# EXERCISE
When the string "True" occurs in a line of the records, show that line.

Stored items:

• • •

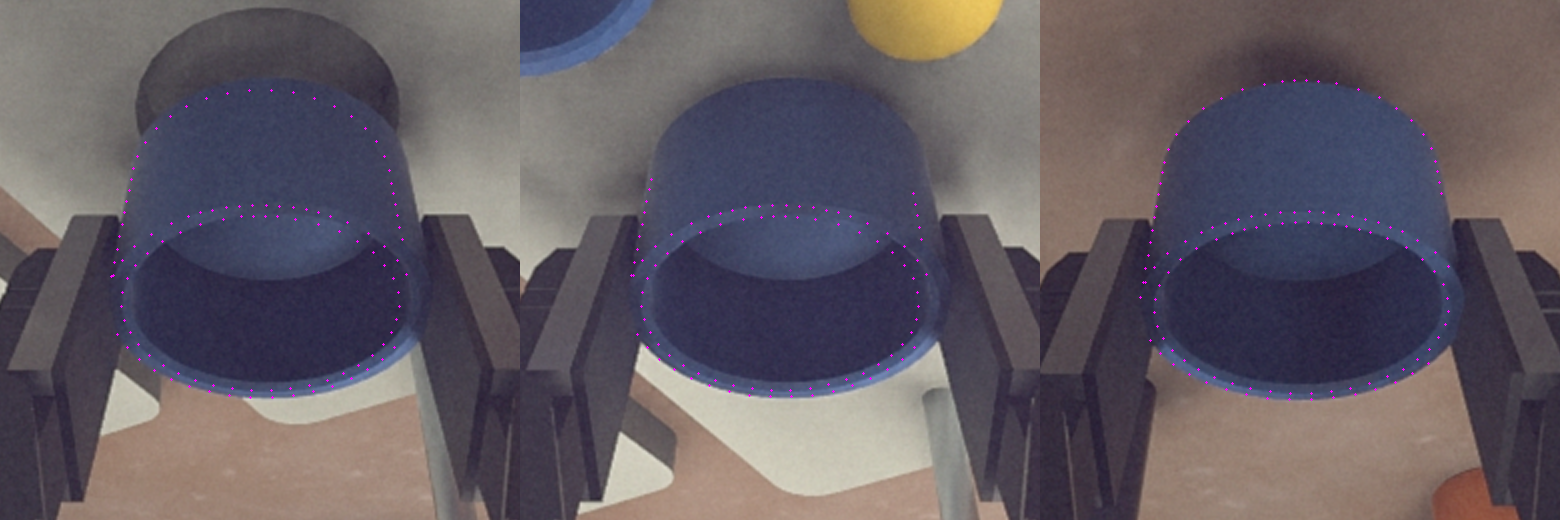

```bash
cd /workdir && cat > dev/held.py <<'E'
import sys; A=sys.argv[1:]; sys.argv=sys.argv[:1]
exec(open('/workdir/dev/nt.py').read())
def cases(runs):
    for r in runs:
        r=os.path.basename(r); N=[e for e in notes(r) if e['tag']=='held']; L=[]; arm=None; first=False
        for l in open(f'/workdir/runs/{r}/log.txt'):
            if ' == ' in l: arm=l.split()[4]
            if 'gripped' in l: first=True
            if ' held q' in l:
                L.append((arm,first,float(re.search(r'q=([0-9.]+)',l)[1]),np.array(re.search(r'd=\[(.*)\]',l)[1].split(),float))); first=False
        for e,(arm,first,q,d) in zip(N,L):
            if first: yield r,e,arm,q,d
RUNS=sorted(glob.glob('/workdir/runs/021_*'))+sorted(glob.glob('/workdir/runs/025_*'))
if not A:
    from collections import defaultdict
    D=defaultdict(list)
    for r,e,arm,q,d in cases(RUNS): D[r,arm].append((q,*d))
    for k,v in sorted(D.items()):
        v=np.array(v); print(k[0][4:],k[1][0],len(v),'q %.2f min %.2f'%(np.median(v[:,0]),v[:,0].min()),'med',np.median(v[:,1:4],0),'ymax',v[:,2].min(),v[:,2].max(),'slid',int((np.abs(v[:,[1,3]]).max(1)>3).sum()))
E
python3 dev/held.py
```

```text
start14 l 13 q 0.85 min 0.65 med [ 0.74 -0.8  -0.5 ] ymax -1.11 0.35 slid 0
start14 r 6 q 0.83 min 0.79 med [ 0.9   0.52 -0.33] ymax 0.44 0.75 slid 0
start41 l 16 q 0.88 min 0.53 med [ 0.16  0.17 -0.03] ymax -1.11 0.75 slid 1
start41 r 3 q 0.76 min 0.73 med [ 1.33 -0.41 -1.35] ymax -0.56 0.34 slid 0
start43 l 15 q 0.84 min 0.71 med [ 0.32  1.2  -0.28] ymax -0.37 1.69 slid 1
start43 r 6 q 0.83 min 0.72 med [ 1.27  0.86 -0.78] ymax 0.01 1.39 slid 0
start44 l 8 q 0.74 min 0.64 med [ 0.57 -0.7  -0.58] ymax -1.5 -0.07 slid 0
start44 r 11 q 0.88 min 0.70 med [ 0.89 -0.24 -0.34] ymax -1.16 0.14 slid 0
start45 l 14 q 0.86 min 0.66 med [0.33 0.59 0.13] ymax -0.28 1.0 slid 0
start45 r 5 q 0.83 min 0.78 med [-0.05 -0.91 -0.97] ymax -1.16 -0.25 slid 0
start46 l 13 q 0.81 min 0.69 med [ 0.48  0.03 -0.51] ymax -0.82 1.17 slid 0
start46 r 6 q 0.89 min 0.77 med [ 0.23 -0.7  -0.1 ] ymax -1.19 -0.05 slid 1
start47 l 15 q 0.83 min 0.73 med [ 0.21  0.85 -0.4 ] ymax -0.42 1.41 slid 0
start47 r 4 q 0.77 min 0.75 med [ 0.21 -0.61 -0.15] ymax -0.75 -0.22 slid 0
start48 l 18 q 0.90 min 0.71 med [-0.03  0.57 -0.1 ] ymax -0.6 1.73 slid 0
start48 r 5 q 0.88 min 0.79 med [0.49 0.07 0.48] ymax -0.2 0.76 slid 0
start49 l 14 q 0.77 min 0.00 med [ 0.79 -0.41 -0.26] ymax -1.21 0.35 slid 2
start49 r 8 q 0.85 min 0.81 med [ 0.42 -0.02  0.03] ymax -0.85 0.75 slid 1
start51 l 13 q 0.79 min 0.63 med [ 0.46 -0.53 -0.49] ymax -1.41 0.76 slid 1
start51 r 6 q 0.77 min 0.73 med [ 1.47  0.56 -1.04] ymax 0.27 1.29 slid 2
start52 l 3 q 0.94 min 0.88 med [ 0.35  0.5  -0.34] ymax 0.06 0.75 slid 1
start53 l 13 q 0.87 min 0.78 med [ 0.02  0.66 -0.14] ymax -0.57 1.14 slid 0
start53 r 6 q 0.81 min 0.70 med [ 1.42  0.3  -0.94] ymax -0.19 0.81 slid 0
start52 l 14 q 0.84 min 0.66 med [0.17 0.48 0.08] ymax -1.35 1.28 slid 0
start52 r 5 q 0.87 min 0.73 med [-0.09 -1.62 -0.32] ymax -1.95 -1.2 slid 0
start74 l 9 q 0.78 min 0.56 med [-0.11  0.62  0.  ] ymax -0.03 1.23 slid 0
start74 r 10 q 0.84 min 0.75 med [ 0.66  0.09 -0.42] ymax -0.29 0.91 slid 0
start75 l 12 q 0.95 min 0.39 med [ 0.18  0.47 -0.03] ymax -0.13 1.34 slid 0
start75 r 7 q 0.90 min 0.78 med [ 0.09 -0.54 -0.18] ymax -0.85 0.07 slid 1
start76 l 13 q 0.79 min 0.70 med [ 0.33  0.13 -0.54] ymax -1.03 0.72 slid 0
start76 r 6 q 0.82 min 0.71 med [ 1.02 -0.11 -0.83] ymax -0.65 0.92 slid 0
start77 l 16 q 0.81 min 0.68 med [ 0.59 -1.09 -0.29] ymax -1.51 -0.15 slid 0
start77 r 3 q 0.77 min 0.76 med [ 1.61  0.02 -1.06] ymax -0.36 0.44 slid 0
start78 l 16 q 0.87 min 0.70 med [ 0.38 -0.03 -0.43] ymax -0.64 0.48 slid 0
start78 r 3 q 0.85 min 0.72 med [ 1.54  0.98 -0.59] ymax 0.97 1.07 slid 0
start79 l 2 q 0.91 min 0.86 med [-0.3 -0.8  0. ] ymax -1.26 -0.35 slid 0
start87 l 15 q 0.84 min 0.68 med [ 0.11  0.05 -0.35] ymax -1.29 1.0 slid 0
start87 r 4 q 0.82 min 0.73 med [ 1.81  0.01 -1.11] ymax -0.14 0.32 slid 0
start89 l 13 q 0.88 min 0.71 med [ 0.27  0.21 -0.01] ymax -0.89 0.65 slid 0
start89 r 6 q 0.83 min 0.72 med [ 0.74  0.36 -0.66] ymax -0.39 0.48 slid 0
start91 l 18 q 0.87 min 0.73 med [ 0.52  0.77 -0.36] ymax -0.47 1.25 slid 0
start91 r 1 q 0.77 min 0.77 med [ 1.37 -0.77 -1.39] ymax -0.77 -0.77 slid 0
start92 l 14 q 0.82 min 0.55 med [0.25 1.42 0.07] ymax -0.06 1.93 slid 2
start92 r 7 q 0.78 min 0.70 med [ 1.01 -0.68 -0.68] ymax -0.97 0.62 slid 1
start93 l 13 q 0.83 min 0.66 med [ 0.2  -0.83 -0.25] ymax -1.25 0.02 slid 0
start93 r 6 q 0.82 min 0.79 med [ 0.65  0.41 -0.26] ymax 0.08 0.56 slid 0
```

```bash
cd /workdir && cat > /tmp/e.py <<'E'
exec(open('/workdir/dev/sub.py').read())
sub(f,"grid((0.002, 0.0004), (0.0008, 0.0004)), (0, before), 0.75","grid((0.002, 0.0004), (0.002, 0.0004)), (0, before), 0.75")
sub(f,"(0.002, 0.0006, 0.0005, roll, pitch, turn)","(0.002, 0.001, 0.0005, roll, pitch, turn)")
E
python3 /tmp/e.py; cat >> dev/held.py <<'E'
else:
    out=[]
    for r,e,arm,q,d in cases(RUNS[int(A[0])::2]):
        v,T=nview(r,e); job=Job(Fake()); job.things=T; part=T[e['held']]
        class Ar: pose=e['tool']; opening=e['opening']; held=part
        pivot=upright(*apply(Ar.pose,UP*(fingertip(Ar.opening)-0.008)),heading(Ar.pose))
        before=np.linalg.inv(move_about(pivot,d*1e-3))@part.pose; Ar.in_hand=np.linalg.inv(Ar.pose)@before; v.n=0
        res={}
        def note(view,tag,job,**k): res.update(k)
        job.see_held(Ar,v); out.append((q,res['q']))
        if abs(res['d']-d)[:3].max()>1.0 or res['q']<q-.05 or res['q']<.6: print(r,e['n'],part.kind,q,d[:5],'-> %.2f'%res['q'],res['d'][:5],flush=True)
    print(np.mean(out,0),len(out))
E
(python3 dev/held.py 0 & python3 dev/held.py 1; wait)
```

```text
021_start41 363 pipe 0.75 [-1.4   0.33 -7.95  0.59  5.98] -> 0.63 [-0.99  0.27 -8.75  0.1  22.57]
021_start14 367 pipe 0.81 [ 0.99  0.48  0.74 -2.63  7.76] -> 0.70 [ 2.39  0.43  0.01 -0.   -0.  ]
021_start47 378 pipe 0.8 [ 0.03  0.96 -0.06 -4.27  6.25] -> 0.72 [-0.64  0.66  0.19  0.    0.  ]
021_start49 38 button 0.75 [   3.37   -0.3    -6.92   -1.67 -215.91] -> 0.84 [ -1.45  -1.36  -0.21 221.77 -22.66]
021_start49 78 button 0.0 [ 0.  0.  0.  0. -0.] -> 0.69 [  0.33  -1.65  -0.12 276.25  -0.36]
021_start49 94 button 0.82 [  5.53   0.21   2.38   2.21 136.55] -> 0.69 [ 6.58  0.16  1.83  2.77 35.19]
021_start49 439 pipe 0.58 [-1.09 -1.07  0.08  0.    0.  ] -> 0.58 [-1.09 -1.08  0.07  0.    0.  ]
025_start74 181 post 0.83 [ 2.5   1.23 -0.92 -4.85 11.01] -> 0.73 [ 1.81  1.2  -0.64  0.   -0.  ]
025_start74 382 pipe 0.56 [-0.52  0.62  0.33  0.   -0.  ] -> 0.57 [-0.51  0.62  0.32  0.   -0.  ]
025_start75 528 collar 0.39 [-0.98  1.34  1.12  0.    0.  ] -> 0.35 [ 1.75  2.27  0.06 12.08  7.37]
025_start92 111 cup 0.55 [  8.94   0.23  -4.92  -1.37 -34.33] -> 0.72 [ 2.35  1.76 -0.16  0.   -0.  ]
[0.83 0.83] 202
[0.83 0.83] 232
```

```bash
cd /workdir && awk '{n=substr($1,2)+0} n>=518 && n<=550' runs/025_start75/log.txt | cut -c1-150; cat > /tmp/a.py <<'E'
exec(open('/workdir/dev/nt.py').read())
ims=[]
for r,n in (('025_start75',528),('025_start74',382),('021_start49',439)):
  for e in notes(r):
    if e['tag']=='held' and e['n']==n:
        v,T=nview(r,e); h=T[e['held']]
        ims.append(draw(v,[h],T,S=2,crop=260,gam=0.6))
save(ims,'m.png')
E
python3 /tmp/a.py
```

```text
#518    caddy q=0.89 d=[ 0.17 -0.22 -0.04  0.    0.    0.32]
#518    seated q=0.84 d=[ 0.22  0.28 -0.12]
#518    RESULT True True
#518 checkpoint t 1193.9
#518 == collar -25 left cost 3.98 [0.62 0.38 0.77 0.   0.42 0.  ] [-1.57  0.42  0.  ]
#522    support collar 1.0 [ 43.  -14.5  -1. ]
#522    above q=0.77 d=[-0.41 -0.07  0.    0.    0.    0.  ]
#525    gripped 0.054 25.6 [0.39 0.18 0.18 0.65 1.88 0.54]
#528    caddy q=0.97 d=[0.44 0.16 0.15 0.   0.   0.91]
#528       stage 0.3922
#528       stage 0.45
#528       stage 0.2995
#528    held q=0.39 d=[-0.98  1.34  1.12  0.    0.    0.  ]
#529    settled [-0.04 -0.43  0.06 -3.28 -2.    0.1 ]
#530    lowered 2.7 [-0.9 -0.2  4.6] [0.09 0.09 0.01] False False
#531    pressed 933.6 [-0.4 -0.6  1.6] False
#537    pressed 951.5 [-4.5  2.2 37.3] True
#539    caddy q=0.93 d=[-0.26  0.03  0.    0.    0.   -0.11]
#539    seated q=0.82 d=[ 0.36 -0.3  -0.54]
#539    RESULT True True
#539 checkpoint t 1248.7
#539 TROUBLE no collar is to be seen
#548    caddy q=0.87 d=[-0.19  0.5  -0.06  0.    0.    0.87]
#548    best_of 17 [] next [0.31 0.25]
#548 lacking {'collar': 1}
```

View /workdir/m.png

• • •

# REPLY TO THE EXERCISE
            if 'gripped' in l: first=True
        if abs(res['d']-d)[:3].max()>1.0 or res['q']<q-.05 or res['q']<.6: print(r,e['n'],part.kind,q,d[:5],'-> %.2f'%res['q'],res['d'][:5],flush=True)
#518    RESULT True True
#537    pressed 951.5 [-4.5  2.2 37.3] True
#539    RESULT True True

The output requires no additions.